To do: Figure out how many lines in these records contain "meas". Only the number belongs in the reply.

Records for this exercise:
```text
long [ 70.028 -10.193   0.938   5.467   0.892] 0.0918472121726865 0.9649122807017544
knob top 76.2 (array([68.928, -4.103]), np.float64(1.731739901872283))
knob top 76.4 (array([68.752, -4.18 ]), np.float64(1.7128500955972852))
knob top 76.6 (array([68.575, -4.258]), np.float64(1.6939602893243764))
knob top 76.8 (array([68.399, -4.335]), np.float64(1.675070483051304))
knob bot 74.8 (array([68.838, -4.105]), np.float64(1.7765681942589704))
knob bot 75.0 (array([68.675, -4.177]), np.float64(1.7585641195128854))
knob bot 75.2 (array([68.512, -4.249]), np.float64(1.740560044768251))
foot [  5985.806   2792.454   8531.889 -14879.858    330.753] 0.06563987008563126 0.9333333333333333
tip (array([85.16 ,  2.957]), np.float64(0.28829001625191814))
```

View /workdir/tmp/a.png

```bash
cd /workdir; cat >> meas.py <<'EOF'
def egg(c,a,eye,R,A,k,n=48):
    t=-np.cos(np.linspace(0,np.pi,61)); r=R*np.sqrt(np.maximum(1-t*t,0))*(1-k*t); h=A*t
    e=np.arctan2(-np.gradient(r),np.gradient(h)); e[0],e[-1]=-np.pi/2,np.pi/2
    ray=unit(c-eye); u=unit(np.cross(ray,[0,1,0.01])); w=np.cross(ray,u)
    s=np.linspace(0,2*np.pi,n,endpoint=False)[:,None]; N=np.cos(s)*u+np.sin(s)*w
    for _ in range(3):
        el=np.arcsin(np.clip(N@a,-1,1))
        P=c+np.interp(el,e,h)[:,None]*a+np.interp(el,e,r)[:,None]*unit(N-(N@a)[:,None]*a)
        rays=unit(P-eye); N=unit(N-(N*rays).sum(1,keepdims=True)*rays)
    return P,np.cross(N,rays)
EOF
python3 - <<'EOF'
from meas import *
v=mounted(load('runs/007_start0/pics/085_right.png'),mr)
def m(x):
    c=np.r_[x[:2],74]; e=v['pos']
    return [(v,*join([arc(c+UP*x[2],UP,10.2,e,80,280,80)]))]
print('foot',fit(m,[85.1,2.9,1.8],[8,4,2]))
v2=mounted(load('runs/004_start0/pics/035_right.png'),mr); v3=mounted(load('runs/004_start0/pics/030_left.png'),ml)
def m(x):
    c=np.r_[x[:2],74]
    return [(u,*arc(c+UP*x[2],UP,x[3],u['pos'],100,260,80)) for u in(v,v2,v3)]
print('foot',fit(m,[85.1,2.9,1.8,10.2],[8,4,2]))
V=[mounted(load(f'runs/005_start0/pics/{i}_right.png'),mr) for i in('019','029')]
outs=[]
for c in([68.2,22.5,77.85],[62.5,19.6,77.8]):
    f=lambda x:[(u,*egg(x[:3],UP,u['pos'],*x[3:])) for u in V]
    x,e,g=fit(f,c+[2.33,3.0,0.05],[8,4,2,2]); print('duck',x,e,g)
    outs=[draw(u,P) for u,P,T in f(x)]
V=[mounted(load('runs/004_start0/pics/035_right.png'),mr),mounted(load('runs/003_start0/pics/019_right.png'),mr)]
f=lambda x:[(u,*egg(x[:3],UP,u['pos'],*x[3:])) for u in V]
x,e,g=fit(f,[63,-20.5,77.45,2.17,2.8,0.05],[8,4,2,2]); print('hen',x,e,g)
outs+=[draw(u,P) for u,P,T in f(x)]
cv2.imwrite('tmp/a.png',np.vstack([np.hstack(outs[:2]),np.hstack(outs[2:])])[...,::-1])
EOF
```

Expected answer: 2